Them!
October 19, 2009 Leave a Comment

(1954) dir. Gordon Douglas
viewed: 10/16/09
The first of the “big bug” monster movies, and apparently one of the first monster movies that stemmed the origin of the monster from nuclear radiation, Them! is a recognizable classic in 1950′s B-movie horror. It’s funny, but growing up with a particular penchant for these films, I had my group of “favorites”, among which, Them! tended to stay. None of the other “big bug” movies were quite up there, though I always kind of liked Tarantula (1955) but I don’t know if I ever saw The Deadly Mantis (1957). As for other nuclear influenced monsters, 1954 was also the birth of Gojira (1954), the biggest and most popular of such creatures.

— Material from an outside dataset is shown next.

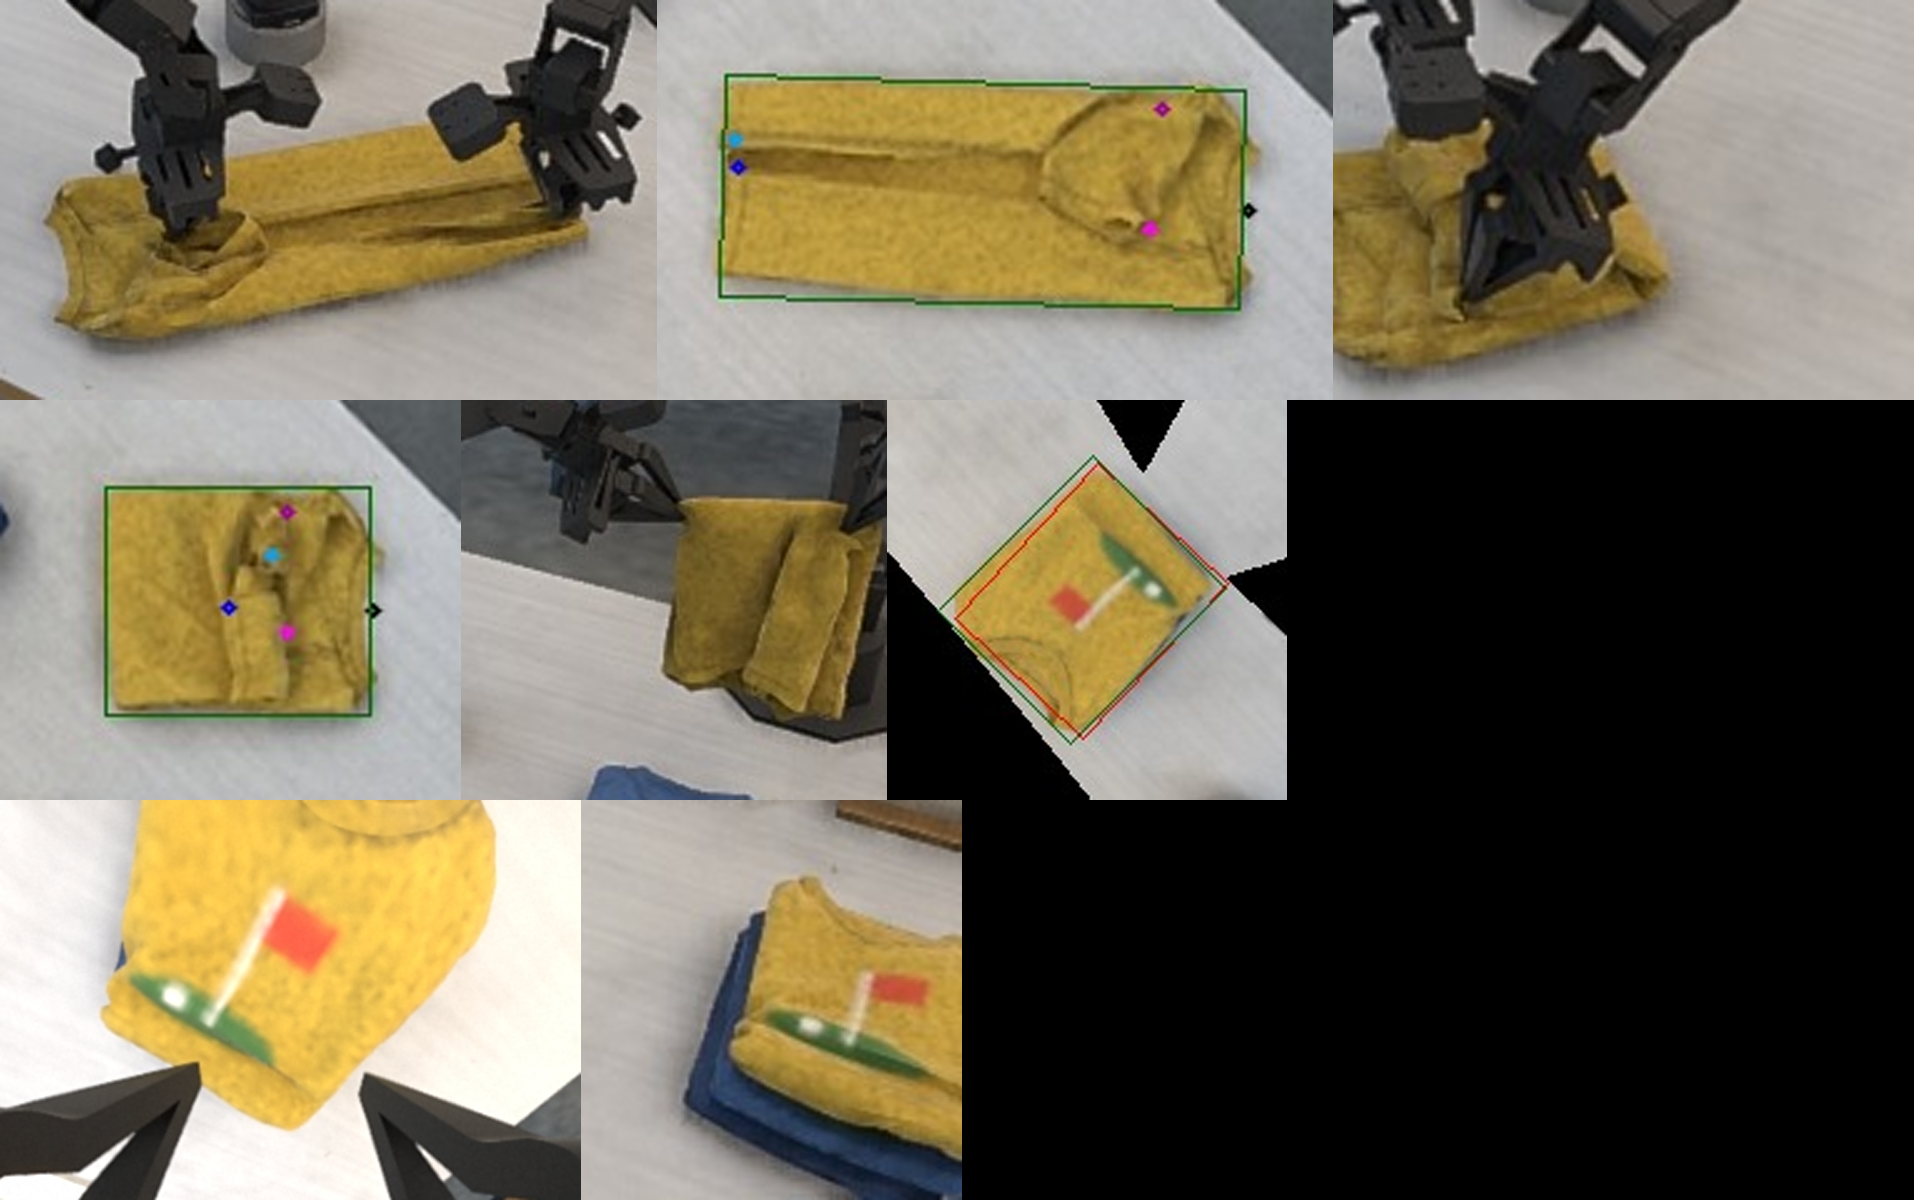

This was Friday Night Movie Night with the kids with this week’s installment being played out to all four kids of the household, both Felix and Clara and the girls from upstairs. My internal marketing of the film (talking it up a tad to the kids during the week: giant ants, nuclear radiation, little girl screaming “Them!”) has apparently paid off. And actually, despite what you might think, they all really liked the movie. I think Samantha summed it up well in saying something akin to: “I like these movies because they are scary but not too scary.”
They were even asking for more.
I saw Them! some years back on one of the cable channels that plays horror films over the Halloween month of October, and I had recalled that it had continued to impress me many years later. And as I watched it this time, I sort of recollected a thought that had struck me the time before, how not only was this movie a prototype of a kind in its time, but in many ways seems to lay out quite a lot of the template for much of James Cameron’s Aliens (1986), particularly when James Whitmore, James Arness, and Joan Weldon venture down with gas masks and blow torches into the hive of the ants (after having gassed them with poison). They venture into a maze of dead beasts til they find the birthing place of the hive, with egg casings, and seeking the queen, and then they end up battling it out with a few of the workers that had survived. This trope is played out again in the finale in the underground waterways of Los Angeles. Obviously, the aliens carry a heavier art design and are more foreign, but it’s interesting that something from a B-movie 30 years before could find it’s way into a big film of that era.
Watching it with the kids has its downsides. They ask lots of questions, some important, some frivolous, but so many that we had to stop the movie several times. It’s part of the pleasure, certainly, talking about the film (though I prefer to do it after the film rather than during.) And I kept having to tell them that if they stopped talking and listened, they would have most of their questions answered.
But, part of marketing the film to them puts some of the ideas into their heads, and while they are awaiting the appearance of the giant ants, the build-up of the “mystery” is challenging for them to fully appreciate, though this film offered a good example of why that structure works. Because the film begins with some police cruising in the desert, looking for a reportedly lost and wandering little girl, who they find, catatonic, and then her trailer, torn to shreds, missing her parents and sibling. This is followed by the finding of a convenience store, also torn asunder, with the dead body of the owner down in the basement. I was having to explain that the police didn’t know that it was giant ants yet, they had a mystery on their hands. And this part of the film intrigued Samantha the most.
It’s a great flick, very much of its era, and while the giant ants themselves are little in comparison with special effects since that time, they are strong enough to get a fair amout of screen time and the killings of a couple of characters is shown with moderately graphic intensity. Of its type, Them! is a true classic of the period. And it holds up pretty well.
Right now, we’re thinking The Fly (1958) for our next film, though I’m also considering The Wolf Man (1941). Samantha was also asking for us to return to Buster Keaton. After Halloween, I told her, after Halloween.